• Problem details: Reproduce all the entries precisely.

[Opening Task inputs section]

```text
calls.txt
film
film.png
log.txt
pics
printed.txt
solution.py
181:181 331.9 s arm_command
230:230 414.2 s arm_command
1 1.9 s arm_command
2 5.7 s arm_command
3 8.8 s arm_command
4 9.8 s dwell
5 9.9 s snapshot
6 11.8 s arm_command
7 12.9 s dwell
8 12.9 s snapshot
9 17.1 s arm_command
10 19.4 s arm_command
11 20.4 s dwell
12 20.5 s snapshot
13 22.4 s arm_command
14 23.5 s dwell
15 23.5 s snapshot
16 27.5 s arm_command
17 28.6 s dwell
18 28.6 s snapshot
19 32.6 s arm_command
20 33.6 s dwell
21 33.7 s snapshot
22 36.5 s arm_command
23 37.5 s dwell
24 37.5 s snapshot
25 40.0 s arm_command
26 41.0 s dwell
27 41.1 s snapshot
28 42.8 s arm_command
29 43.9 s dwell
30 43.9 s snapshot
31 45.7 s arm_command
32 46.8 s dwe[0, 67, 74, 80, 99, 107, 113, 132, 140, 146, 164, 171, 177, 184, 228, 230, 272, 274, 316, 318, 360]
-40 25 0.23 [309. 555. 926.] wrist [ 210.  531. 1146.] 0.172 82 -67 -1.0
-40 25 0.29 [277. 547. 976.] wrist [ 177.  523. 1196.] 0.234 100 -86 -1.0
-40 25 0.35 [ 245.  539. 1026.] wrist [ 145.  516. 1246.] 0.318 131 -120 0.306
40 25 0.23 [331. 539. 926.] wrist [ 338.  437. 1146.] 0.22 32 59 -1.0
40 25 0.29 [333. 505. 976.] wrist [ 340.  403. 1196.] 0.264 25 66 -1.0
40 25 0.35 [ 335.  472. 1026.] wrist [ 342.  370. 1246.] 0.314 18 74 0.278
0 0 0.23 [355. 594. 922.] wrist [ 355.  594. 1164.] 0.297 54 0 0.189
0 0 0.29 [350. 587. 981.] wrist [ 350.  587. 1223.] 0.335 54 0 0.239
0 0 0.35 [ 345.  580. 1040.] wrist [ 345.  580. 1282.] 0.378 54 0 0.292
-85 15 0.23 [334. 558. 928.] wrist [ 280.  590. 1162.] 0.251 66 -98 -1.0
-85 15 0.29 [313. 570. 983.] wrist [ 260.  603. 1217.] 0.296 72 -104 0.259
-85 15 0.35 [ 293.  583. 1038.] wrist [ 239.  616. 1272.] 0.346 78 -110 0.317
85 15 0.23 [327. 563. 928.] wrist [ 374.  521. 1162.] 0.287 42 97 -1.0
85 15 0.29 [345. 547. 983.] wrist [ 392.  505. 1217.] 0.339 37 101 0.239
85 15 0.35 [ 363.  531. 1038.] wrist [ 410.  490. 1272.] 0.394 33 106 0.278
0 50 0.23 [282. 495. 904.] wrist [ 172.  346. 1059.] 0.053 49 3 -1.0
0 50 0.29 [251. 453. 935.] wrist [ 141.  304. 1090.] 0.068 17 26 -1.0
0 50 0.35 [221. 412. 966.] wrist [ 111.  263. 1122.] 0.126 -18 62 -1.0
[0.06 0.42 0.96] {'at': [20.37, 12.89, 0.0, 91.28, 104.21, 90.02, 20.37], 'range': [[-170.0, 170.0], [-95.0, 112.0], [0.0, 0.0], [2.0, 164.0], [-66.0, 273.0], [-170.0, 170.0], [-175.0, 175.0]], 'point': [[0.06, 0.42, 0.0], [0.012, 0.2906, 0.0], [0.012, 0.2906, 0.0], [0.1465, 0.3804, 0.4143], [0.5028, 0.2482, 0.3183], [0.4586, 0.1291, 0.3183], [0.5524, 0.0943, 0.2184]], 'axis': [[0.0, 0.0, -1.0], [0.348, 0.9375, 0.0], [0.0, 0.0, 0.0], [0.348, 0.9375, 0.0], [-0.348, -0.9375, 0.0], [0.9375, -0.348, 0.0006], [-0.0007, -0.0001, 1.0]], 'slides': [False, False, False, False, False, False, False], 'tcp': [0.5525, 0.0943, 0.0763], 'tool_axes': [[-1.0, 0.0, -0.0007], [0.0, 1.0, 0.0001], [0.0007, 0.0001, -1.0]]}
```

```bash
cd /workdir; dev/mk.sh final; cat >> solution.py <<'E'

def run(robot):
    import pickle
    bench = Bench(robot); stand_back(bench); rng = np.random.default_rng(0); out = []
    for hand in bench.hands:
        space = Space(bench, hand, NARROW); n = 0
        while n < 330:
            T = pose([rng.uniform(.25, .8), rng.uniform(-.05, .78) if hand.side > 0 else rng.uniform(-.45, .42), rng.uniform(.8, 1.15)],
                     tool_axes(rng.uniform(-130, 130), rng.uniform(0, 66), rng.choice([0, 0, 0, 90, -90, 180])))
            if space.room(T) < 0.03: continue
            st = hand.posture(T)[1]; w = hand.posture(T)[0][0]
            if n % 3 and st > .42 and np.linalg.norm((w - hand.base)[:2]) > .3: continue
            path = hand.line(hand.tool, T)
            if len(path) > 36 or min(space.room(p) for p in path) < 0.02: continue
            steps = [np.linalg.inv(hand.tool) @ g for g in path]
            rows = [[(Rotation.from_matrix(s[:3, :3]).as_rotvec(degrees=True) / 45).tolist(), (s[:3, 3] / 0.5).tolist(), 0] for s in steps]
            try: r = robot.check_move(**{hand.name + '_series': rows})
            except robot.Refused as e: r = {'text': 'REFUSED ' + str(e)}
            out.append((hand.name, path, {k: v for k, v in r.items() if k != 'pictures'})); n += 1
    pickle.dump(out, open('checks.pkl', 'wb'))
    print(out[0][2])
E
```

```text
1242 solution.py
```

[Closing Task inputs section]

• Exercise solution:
```text
calls.txt
film
film.png
log.txt
pics
printed.txt
solution.py
181:181 331.9 s arm_command
230:230 414.2 s arm_command
1 1.9 s arm_command
2 5.7 s arm_command
3 8.8 s arm_command
4 9.8 s dwell
5 9.9 s snapshot
6 11.8 s arm_command
7 12.9 s dwell
8 12.9 s snapshot
9 17.1 s arm_command
10 19.4 s arm_command
11 20.4 s dwell
12 20.5 s snapshot
13 22.4 s arm_command
14 23.5 s dwell
15 23.5 s snapshot
16 27.5 s arm_command
17 28.6 s dwell
18 28.6 s snapshot
19 32.6 s arm_command
20 33.6 s dwell
21 33.7 s snapshot
22 36.5 s arm_command
23 37.5 s dwell
24 37.5 s snapshot
25 40.0 s arm_command
26 41.0 s dwell
27 41.1 s snapshot
28 42.8 s arm_command
29 43.9 s dwell
30 43.9 s snapshot
31 45.7 s arm_command
32 46.8 s dwe[0, 67, 74, 80, 99, 107, 113, 132, 140, 146, 164, 171, 177, 184, 228, 230, 272, 274, 316, 318, 360]
-40 25 0.23 [309. 555. 926.] wrist [ 210.  531. 1146.] 0.172 82 -67 -1.0
-40 25 0.29 [277. 547. 976.] wrist [ 177.  523. 1196.] 0.234 100 -86 -1.0
-40 25 0.35 [ 245.  539. 1026.] wrist [ 145.  516. 1246.] 0.318 131 -120 0.306
40 25 0.23 [331. 539. 926.] wrist [ 338.  437. 1146.] 0.22 32 59 -1.0
40 25 0.29 [333. 505. 976.] wrist [ 340.  403. 1196.] 0.264 25 66 -1.0
40 25 0.35 [ 335.  472. 1026.] wrist [ 342.  370. 1246.] 0.314 18 74 0.278
0 0 0.23 [355. 594. 922.] wrist [ 355.  594. 1164.] 0.297 54 0 0.189
0 0 0.29 [350. 587. 981.] wrist [ 350.  587. 1223.] 0.335 54 0 0.239
0 0 0.35 [ 345.  580. 1040.] wrist [ 345.  580. 1282.] 0.378 54 0 0.292
-85 15 0.23 [334. 558. 928.] wrist [ 280.  590. 1162.] 0.251 66 -98 -1.0
-85 15 0.29 [313. 570. 983.] wrist [ 260.  603. 1217.] 0.296 72 -104 0.259
-85 15 0.35 [ 293.  583. 1038.] wrist [ 239.  616. 1272.] 0.346 78 -110 0.317
85 15 0.23 [327. 563. 928.] wrist [ 374.  521. 1162.] 0.287 42 97 -1.0
85 15 0.29 [345. 547. 983.] wrist [ 392.  505. 1217.] 0.339 37 101 0.239
85 15 0.35 [ 363.  531. 1038.] wrist [ 410.  490. 1272.] 0.394 33 106 0.278
0 50 0.23 [282. 495. 904.] wrist [ 172.  346. 1059.] 0.053 49 3 -1.0
0 50 0.29 [251. 453. 935.] wrist [ 141.  304. 1090.] 0.068 17 26 -1.0
0 50 0.35 [221. 412. 966.] wrist [ 111.  263. 1122.] 0.126 -18 62 -1.0
[0.06 0.42 0.96] {'at': [20.37, 12.89, 0.0, 91.28, 104.21, 90.02, 20.37], 'range': [[-170.0, 170.0], [-95.0, 112.0], [0.0, 0.0], [2.0, 164.0], [-66.0, 273.0], [-170.0, 170.0], [-175.0, 175.0]], 'point': [[0.06, 0.42, 0.0], [0.012, 0.2906, 0.0], [0.012, 0.2906, 0.0], [0.1465, 0.3804, 0.4143], [0.5028, 0.2482, 0.3183], [0.4586, 0.1291, 0.3183], [0.5524, 0.0943, 0.2184]], 'axis': [[0.0, 0.0, -1.0], [0.348, 0.9375, 0.0], [0.0, 0.0, 0.0], [0.348, 0.9375, 0.0], [-0.348, -0.9375, 0.0], [0.9375, -0.348, 0.0006], [-0.0007, -0.0001, 1.0]], 'slides': [False, False, False, False, False, False, False], 'tcp': [0.5525, 0.0943, 0.0763], 'tool_axes': [[-1.0, 0.0, -0.0007], [0.0, 1.0, 0.0001], [0.0007, 0.0001, -1.0]]}
```

```bash
cd /workdir; dev/mk.sh final; cat >> solution.py <<'E'

def run(robot):
    import pickle
    bench = Bench(robot); stand_back(bench); rng = np.random.default_rng(0); out = []
    for hand in bench.hands:
        space = Space(bench, hand, NARROW); n = 0
        while n < 330:
            T = pose([rng.uniform(.25, .8), rng.uniform(-.05, .78) if hand.side > 0 else rng.uniform(-.45, .42), rng.uniform(.8, 1.15)],
                     tool_axes(rng.uniform(-130, 130), rng.uniform(0, 66), rng.choice([0, 0, 0, 90, -90, 180])))
            if space.room(T) < 0.03: continue
            st = hand.posture(T)[1]; w = hand.posture(T)[0][0]
            if n % 3 and st > .42 and np.linalg.norm((w - hand.base)[:2]) > .3: continue
            path = hand.line(hand.tool, T)
            if len(path) > 36 or min(space.room(p) for p in path) < 0.02: continue
            steps = [np.linalg.inv(hand.tool) @ g for g in path]
            rows = [[(Rotation.from_matrix(s[:3, :3]).as_rotvec(degrees=True) / 45).tolist(), (s[:3, 3] / 0.5).tolist(), 0] for s in steps]
            try: r = robot.check_move(**{hand.name + '_series': rows})
            except robot.Refused as e: r = {'text': 'REFUSED ' + str(e)}
            out.append((hand.name, path, {k: v for k, v in r.items() if k != 'pictures'})); n += 1
    pickle.dump(out, open('checks.pkl', 'wb'))
    print(out[0][2])
E
```

```text
1242 solution.py
```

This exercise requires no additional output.